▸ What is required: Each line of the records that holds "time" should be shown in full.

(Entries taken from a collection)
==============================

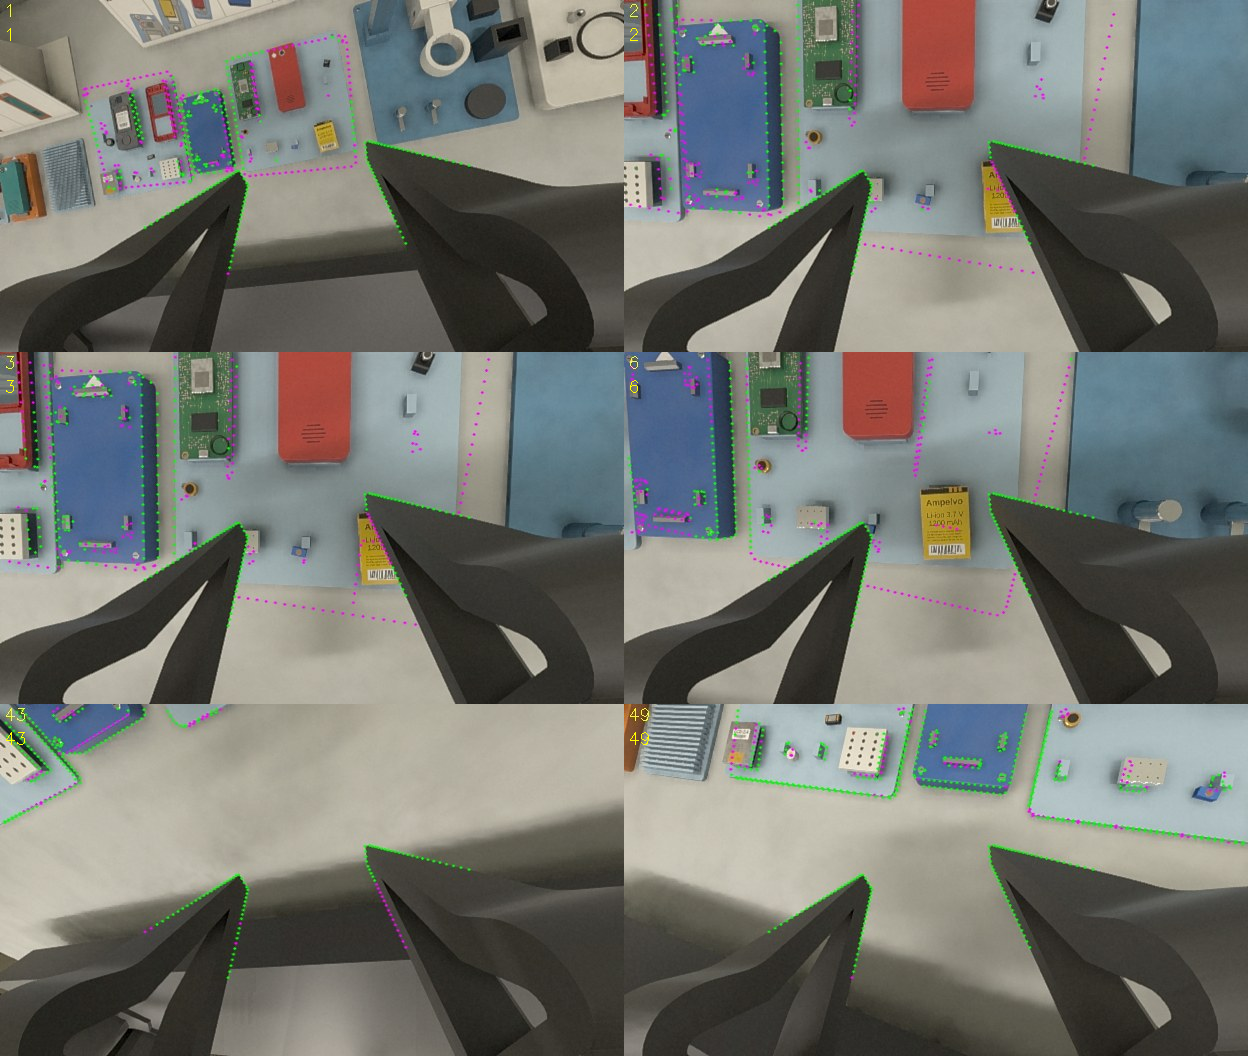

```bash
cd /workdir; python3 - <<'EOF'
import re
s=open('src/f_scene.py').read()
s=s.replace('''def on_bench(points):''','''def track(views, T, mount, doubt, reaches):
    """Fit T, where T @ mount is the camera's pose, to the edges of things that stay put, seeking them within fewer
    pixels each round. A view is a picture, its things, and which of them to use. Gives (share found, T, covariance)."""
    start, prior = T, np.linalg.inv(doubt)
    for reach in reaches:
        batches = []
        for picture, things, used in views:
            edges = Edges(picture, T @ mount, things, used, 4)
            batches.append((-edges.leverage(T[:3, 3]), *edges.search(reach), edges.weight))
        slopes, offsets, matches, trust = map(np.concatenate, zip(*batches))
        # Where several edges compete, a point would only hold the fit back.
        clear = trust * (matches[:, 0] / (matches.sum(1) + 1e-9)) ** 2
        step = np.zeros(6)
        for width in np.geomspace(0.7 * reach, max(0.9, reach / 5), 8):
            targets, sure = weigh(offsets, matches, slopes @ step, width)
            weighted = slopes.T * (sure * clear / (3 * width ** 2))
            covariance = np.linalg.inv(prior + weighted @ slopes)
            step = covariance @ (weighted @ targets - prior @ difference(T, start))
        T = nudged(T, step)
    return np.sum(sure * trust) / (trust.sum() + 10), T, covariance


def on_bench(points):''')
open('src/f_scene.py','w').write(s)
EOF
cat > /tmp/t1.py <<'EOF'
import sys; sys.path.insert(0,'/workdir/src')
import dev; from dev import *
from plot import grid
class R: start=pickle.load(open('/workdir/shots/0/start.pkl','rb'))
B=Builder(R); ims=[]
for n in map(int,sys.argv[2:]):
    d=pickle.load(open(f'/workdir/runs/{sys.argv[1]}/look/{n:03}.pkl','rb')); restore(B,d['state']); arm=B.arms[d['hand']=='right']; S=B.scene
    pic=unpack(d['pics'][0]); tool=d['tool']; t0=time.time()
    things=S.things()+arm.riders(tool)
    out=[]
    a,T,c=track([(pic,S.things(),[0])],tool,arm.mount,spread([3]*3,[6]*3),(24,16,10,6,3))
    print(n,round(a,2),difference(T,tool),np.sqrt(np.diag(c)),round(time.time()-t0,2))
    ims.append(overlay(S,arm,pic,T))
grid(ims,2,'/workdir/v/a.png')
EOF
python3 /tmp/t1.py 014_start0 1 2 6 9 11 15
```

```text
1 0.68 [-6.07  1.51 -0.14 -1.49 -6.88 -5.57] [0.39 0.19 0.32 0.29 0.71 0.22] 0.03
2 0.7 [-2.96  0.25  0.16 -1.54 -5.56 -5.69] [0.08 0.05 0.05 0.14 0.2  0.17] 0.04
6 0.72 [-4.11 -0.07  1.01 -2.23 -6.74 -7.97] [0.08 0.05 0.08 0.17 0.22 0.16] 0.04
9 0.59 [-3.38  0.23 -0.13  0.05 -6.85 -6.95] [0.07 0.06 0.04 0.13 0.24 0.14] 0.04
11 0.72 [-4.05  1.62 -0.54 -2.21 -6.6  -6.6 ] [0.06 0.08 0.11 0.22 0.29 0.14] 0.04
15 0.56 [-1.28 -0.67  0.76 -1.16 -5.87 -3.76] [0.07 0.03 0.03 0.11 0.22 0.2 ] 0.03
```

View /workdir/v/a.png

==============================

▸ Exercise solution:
    pic=unpack(d['pics'][0]); tool=d['tool']; t0=time.time()
    print(n,round(a,2),difference(T,tool),np.sqrt(np.diag(c)),round(time.time()-t0,2))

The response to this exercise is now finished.